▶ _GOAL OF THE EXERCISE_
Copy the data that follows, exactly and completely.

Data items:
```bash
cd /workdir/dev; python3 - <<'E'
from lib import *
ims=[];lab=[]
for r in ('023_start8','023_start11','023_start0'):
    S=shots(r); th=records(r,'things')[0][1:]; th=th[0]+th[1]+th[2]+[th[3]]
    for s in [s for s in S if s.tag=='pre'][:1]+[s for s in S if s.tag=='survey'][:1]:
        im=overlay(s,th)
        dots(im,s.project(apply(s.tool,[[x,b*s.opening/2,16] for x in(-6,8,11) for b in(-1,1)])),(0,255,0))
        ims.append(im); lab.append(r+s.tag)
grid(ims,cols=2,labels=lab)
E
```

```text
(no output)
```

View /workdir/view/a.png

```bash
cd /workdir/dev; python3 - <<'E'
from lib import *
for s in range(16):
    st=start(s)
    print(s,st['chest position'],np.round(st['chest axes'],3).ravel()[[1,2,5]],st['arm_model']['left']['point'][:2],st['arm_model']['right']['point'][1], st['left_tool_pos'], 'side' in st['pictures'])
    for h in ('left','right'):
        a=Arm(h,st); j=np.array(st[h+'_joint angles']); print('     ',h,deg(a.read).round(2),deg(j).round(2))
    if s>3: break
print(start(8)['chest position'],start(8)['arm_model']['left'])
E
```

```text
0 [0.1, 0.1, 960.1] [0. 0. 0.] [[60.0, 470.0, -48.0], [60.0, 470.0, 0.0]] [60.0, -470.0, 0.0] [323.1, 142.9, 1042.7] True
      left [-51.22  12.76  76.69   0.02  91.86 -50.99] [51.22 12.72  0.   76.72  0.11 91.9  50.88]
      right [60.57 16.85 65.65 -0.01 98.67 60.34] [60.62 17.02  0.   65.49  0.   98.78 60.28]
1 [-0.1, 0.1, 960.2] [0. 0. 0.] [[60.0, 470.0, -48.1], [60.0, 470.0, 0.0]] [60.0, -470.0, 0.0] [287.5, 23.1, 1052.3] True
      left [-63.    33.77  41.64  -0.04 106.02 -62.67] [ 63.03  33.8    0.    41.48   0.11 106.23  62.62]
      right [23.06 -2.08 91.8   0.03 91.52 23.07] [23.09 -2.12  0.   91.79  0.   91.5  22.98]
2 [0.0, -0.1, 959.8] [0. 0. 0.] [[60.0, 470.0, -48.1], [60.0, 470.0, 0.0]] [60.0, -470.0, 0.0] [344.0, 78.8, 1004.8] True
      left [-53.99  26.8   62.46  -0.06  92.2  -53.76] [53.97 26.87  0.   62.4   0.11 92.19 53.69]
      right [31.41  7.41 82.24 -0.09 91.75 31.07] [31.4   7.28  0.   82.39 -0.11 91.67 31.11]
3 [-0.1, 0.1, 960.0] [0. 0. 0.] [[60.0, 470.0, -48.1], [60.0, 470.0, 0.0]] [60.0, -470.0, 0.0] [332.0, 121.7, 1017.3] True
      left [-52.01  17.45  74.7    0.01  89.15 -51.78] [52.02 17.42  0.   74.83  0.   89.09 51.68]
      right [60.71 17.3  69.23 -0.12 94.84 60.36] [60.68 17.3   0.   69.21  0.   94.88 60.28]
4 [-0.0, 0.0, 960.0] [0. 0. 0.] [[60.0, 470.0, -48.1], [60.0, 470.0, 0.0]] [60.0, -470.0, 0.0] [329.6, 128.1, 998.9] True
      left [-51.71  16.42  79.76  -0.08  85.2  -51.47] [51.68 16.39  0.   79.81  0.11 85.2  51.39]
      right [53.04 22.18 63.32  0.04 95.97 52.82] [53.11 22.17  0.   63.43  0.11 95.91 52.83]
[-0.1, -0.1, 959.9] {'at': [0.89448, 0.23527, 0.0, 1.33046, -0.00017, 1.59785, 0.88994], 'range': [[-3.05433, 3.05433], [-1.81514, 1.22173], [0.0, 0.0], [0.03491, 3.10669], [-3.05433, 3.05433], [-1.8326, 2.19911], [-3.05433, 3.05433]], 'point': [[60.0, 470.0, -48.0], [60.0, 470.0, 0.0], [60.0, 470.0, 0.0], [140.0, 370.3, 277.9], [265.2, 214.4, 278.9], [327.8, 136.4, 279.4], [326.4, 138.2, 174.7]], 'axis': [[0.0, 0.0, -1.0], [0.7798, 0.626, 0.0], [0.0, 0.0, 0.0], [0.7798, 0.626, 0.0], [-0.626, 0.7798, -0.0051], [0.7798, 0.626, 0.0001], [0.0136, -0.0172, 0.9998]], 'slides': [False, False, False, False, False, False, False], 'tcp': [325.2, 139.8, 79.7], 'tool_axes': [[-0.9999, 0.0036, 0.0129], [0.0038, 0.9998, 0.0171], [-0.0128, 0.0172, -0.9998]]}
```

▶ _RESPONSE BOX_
```bash
cd /workdir/dev; python3 - <<'E'
from lib import *
ims=[];lab=[]
for r in ('023_start8','023_start11','023_start0'):
    S=shots(r); th=records(r,'things')[0][1:]; th=th[0]+th[1]+th[2]+[th[3]]
    for s in [s for s in S if s.tag=='pre'][:1]+[s for s in S if s.tag=='survey'][:1]:
        im=overlay(s,th)
        dots(im,s.project(apply(s.tool,[[x,b*s.opening/2,16] for x in(-6,8,11) for b in(-1,1)])),(0,255,0))
        ims.append(im); lab.append(r+s.tag)
grid(ims,cols=2,labels=lab)
E
```

```text
(no output)
```

View /workdir/view/a.png

```bash
cd /workdir/dev; python3 - <<'E'
from lib import *
for s in range(16):
    st=start(s)
    print(s,st['chest position'],np.round(st['chest axes'],3).ravel()[[1,2,5]],st['arm_model']['left']['point'][:2],st['arm_model']['right']['point'][1], st['left_tool_pos'], 'side' in st['pictures'])
    for h in ('left','right'):
        a=Arm(h,st); j=np.array(st[h+'_joint angles']); print('     ',h,deg(a.read).round(2),deg(j).round(2))
    if s>3: break
print(start(8)['chest position'],start(8)['arm_model']['left'])
E
```

```text
0 [0.1, 0.1, 960.1] [0. 0. 0.] [[60.0, 470.0, -48.0], [60.0, 470.0, 0.0]] [60.0, -470.0, 0.0] [323.1, 142.9, 1042.7] True
      left [-51.22  12.76  76.69   0.02  91.86 -50.99] [51.22 12.72  0.   76.72  0.11 91.9  50.88]
      right [60.57 16.85 65.65 -0.01 98.67 60.34] [60.62 17.02  0.   65.49  0.   98.78 60.28]
1 [-0.1, 0.1, 960.2] [0. 0. 0.] [[60.0, 470.0, -48.1], [60.0, 470.0, 0.0]] [60.0, -470.0, 0.0] [287.5, 23.1, 1052.3] True
      left [-63.    33.77  41.64  -0.04 106.02 -62.67] [ 63.03  33.8    0.    41.48   0.11 106.23  62.62]
      right [23.06 -2.08 91.8   0.03 91.52 23.07] [23.09 -2.12  0.   91.79  0.   91.5  22.98]
2 [0.0, -0.1, 959.8] [0. 0. 0.] [[60.0, 470.0, -48.1], [60.0, 470.0, 0.0]] [60.0, -470.0, 0.0] [344.0, 78.8, 1004.8] True
      left [-53.99  26.8   62.46  -0.06  92.2  -53.76] [53.97 26.87  0.   62.4   0.11 92.19 53.69]
      right [31.41  7.41 82.24 -0.09 91.75 31.07] [31.4   7.28  0.   82.39 -0.11 91.67 31.11]
3 [-0.1, 0.1, 960.0] [0. 0. 0.] [[60.0, 470.0, -48.1], [60.0, 470.0, 0.0]] [60.0, -470.0, 0.0] [332.0, 121.7, 1017.3] True
      left [-52.01  17.45  74.7    0.01  89.15 -51.78] [52.02 17.42  0.   74.83  0.   89.09 51.68]
      right [60.71 17.3  69.23 -0.12 94.84 60.36] [60.68 17.3   0.   69.21  0.   94.88 60.28]
4 [-0.0, 0.0, 960.0] [0. 0. 0.] [[60.0, 470.0, -48.1], [60.0, 470.0, 0.0]] [60.0, -470.0, 0.0] [329.6, 128.1, 998.9] True
      left [-51.71  16.42  79.76  -0.08  85.2  -51.47] [51.68 16.39  0.   79.81  0.11 85.2  51.39]
      right [53.04 22.18 63.32  0.04 95.97 52.82] [53.11 22.17  0.   63.43  0.11 95.91 52.83]
[-0.1, -0.1, 959.9] {'at': [0.89448, 0.23527, 0.0, 1.33046, -0.00017, 1.59785, 0.88994], 'range': [[-3.05433, 3.05433], [-1.81514, 1.22173], [0.0, 0.0], [0.03491, 3.10669], [-3.05433, 3.05433], [-1.8326, 2.19911], [-3.05433, 3.05433]], 'point': [[60.0, 470.0, -48.0], [60.0, 470.0, 0.0], [60.0, 470.0, 0.0], [140.0, 370.3, 277.9], [265.2, 214.4, 278.9], [327.8, 136.4, 279.4], [326.4, 138.2, 174.7]], 'axis': [[0.0, 0.0, -1.0], [0.7798, 0.626, 0.0], [0.0, 0.0, 0.0], [0.7798, 0.626, 0.0], [-0.626, 0.7798, -0.0051], [0.7798, 0.626, 0.0001], [0.0136, -0.0172, 0.9998]], 'slides': [False, False, False, False, False, False, False], 'tcp': [325.2, 139.8, 79.7], 'tool_axes': [[-0.9999, 0.0036, 0.0129], [0.0038, 0.9998, 0.0171], [-0.0128, 0.0172, -0.9998]]}
```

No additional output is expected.